When to Stick With Vanilla JavaScript and When to Reconsider
A framework-free SPA is a sensible choice for small to medium applications with straightforward routing and state management needs. A company directory app, a simple portfolio site with a few interactive sections, or an internal tool used by a single team might be excellent candidates. The advantages are clear: fewer dependencies to maintain, a smaller bundle size, and the ability to understand every line of code.
However, if your SPA requires complex state management, frequent component reuse, a large team of developers, or advanced features like real-time collaboration or complex animations, the time you save by starting with vanilla JavaScript may be lost to bugs and maintenance overhead later. Many developers find that the investment in learning a lightweight framework like Vue or Svelte becomes worthwhile once an application passes a certain size threshold. The decision ultimately hinges on the scope of your project and the skills of your team.
Conclusion
Building a JavaScript SPA without a framework is straightforward in principle and practical in execution for projects of limited scope. You use the History API for routing, Fetch for data requests, and the DOM API for rendering, manually coordinating these pieces to create a responsive user experience.
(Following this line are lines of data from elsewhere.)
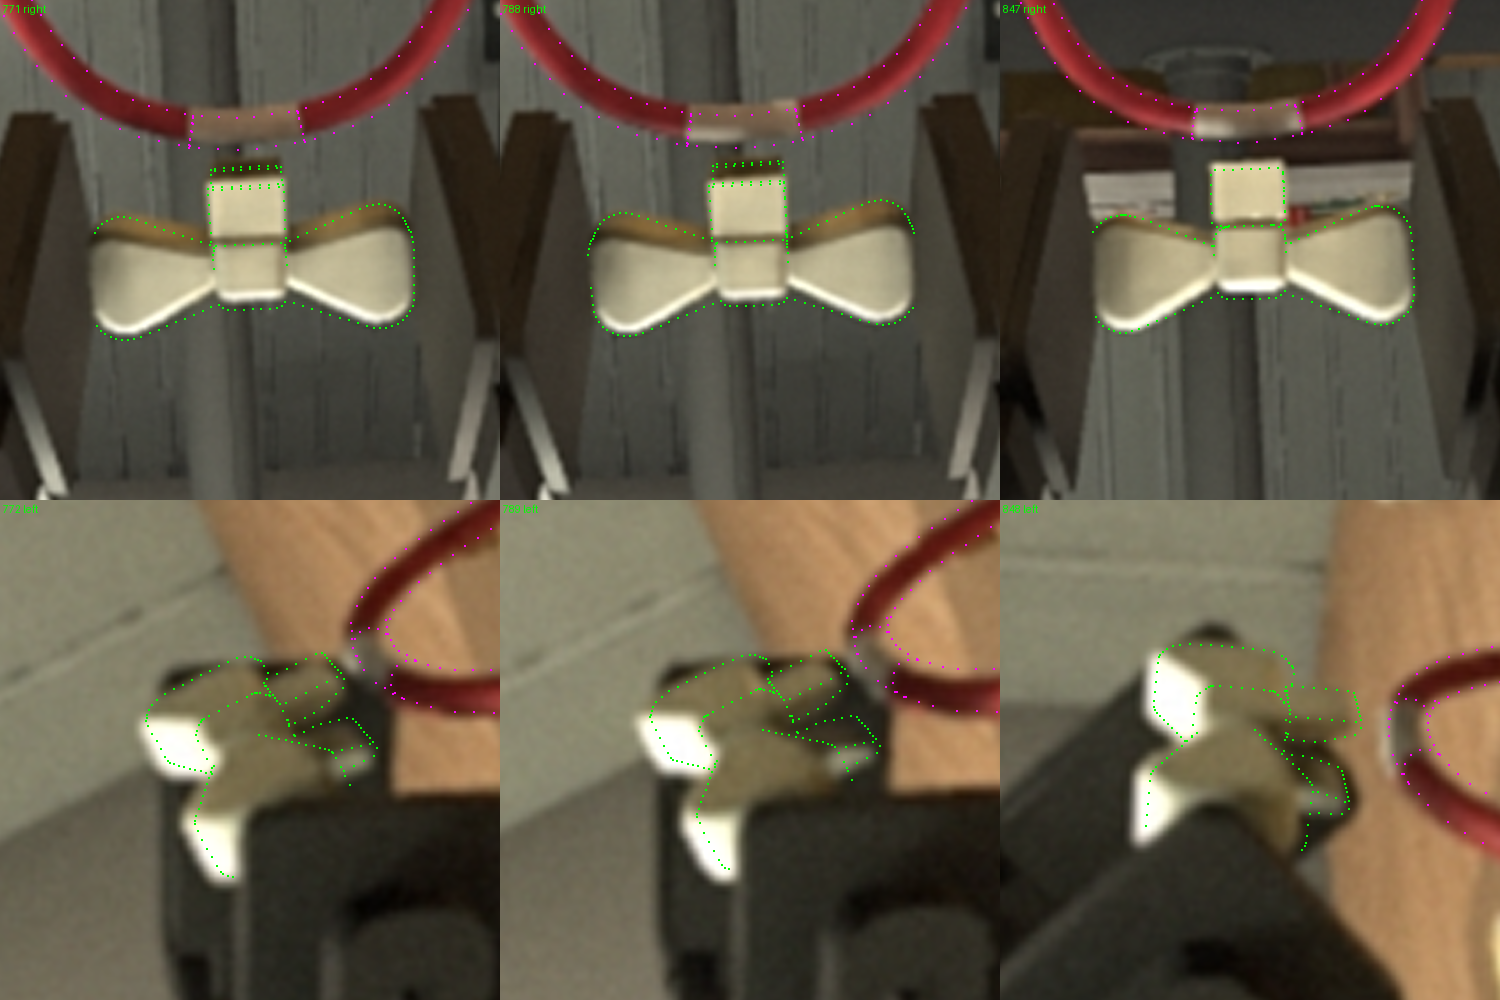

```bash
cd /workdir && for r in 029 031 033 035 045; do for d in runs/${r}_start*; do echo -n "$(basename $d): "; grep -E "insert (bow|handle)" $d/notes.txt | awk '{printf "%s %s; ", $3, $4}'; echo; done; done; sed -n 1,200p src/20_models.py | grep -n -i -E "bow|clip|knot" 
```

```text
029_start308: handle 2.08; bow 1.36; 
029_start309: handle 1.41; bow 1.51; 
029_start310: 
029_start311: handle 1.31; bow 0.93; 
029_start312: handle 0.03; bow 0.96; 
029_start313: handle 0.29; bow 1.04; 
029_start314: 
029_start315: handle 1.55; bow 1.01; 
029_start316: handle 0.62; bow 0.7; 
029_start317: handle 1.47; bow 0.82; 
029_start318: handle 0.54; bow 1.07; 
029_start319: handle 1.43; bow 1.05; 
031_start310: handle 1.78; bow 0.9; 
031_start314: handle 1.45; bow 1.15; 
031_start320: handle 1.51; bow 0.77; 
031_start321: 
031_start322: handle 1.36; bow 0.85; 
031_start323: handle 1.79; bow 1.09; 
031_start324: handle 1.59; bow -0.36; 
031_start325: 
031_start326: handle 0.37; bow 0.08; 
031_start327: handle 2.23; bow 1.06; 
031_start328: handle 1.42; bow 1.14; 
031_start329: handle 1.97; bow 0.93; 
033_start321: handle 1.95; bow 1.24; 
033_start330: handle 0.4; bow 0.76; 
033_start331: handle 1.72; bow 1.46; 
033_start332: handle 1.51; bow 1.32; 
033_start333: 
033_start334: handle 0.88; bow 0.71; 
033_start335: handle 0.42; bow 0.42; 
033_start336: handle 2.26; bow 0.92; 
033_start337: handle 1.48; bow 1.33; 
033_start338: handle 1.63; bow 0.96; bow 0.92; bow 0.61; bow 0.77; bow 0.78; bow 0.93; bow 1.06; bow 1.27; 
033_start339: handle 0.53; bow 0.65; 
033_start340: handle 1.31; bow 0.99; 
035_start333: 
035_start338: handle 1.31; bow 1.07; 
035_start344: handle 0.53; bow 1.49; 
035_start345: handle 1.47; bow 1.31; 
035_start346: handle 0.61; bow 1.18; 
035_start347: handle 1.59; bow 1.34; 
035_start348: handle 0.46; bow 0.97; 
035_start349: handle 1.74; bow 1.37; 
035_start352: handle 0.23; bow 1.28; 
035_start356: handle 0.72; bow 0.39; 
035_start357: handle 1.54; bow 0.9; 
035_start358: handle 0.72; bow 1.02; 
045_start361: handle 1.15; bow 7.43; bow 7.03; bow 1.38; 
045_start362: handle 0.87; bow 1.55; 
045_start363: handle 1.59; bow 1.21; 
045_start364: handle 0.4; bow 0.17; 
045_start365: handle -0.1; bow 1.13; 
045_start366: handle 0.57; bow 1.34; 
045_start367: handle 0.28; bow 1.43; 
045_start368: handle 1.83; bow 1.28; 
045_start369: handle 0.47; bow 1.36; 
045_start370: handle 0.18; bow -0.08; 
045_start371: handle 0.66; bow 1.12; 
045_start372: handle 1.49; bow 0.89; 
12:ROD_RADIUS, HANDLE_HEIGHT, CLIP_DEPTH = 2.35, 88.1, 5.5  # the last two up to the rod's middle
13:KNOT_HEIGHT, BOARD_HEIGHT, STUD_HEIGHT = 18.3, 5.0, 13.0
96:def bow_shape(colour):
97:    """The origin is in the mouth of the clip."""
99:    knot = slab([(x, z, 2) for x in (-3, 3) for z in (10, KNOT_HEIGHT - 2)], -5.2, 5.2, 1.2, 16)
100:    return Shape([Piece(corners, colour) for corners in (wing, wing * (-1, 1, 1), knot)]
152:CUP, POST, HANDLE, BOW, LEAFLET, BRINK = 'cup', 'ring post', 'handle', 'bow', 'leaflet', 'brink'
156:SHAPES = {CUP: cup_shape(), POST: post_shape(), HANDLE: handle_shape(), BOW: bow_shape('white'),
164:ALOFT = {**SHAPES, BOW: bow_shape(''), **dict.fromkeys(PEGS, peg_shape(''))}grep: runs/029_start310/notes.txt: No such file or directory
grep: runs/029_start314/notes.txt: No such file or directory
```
The path is clear: wire up navigation listeners, manage a state object, fetch data as needed, and update the DOM accordingly. The real challenge emerges as your application scales—coordinating async operations, keeping the view synchronized with state, and organizing increasingly complex code all become harder without framework abstractions. Start with vanilla JavaScript if your application is small and your team prefers to avoid dependencies, but remain aware of the transition point where adopting a lightweight framework becomes a pragmatic investment in long-term maintainability.